Wer hat’s erfunden?

Meine Vorstellung von der Schweiz ist eine Obwohl-Vorstellung.

Obwohl ich Schweizer und in der Schweiz sozialisierte Menschen kenne und schätze, obwohl ich dort schon mal Urlaub gemacht habe und das ein oder andere Mal hindurchgereist bin, mein Schweizbild lässt sich durch diese Erfahrungen nicht prägen.
Es prägt sich noch nicht einmal durch die prägnanten Erfahrungen meiner Familie mit der eidgenössischen Staatsmacht. Mein Vater hat einst beinahe eine diplomatische Krise ausgelöst, als er versuchte, visumspflichtige Ausländer ohne ebenjene Papiere ins Land zu bringen. Es sollte nur ein Ausflug zum Rheinfall werden. Aber das war den Schweizer Grenzern egal. Ohne Visum keine Einreise. Ohne Einreise kein Rheinfall. Etwas lauteres Diskutieren mit den Grenzbeamten führte zu einem halben Dutzend auf die Reisegruppe gerichtete Maschinengewehre. Da verstehen die keinen Spaß, die Rütlischwörer. Mein Bruder hat mal illegal den Grenzzaun zwischen Konstanz und Kreuzlingen überstiegen. War auch nicht sooo clever. Ich hatte Glück, als wir damals im personenmäßig überfüllten Kleinbus gen Italien fuhren und an der Greizer Schwenze niemand die Autopapiere sehen wollte, sonst wäre ich auch noch aktenkundig geworden dort. Aber egal, denn all das spielt ja keine Rolle für mein Schweiz-Bild. Genausowenig wie meine Gruyère-Sucht, meine Schwäche für Ovomaltine und Rivella oder ein deftiges Käsefondue oder der jegliche Neutralität zu Beliebigkeit umdeutende Satz „In dem Fall bin ich die Schweiz.“, den mein soziales Umfeld gerne sagt, wenn etwas, was einen eigentlich moralisch etwas angeht, doch recht scheißegal ist.

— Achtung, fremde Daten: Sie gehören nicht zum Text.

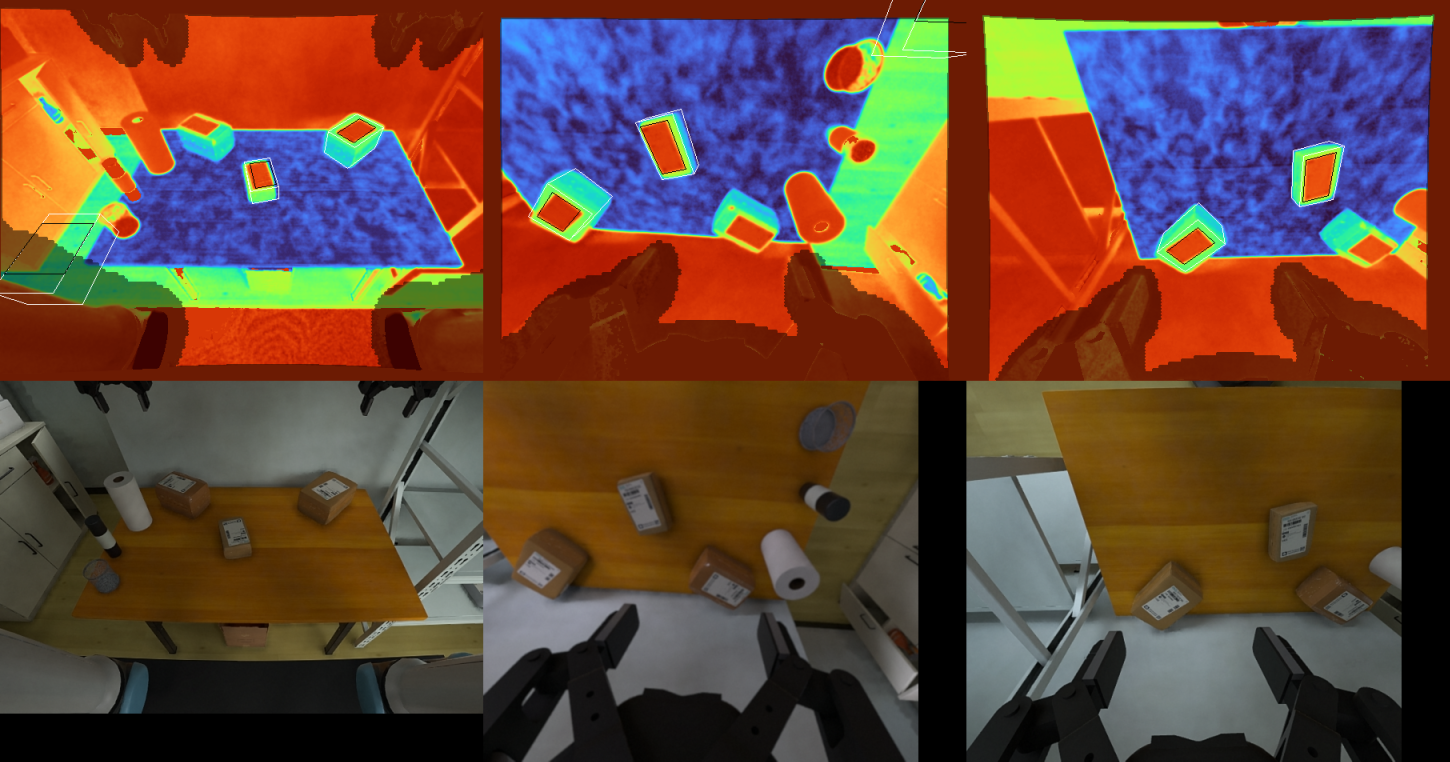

Die Schweiz vor meinem inneren Auge ist eine kleinstädtische und bürgerliche Schweiz. Die Menschen wohnen am Hügel mit See- und Bergblick, sie sind sehr intellektuell, sie rezipieren neueste Philosophie, sie orientieren sich an Berlin, Paris und Buenos Aires, sie hören anspruchsvolle Musik, lesen anspruchsvolle Literatur, schätzen die bildende Kunst und gehen oft ins Theater. Sie wohnen in den Denkmälern der Architekturmoderne und trinken Anisschnäpse. Die Männer sind allesamt studiert, die Frauen sind opheliamäßig schön und ebenso geisteskrank, meist üben oder übten sie einen Beruf im regen Kulturbetrieb der kleinstädtischen Schweiz aus. Schweizer haben keine Kinder oder keine Beziehung zu ihren Kindern. Das hat vielleicht auch etwas mit ihrem problematischen Sexualleben zu tun. Die Männer wären gern promisk (klappt aber nur bedingt), die Frauen haben lüsterne Gedanken, die aber viel zu selten Realität werden. Die Schweizer onanieren irgendwie aneinander vorbei. Und noch was: Alle haben sie zu viele Leichen im Keller und eigentlich leben sie irgendwie noch in den 1950ern.
Das ist meine Schweiz.
Meine Schweiz und meine Schweizer entspringen aus meinem, durch die Lektüre der hervorragenden Erzählungen Friedrich Dürrenmatts, Max Frischs und Urs Widmers geprägten Kopfkino. Die Fiktion ist stärker als die Realität. Ich mag meine Schweiz sehr.

2 Kommentare

  1. Ich will auch eigene Schweizer haben!

  2. DonNino545 22.11.2008

    Ich könnte wetten, dass dein Bruder den Grenzzaun im Rahmen des Seenachtsfestes überstiegen hat. Da avanciert das hier fast zum Volkssport.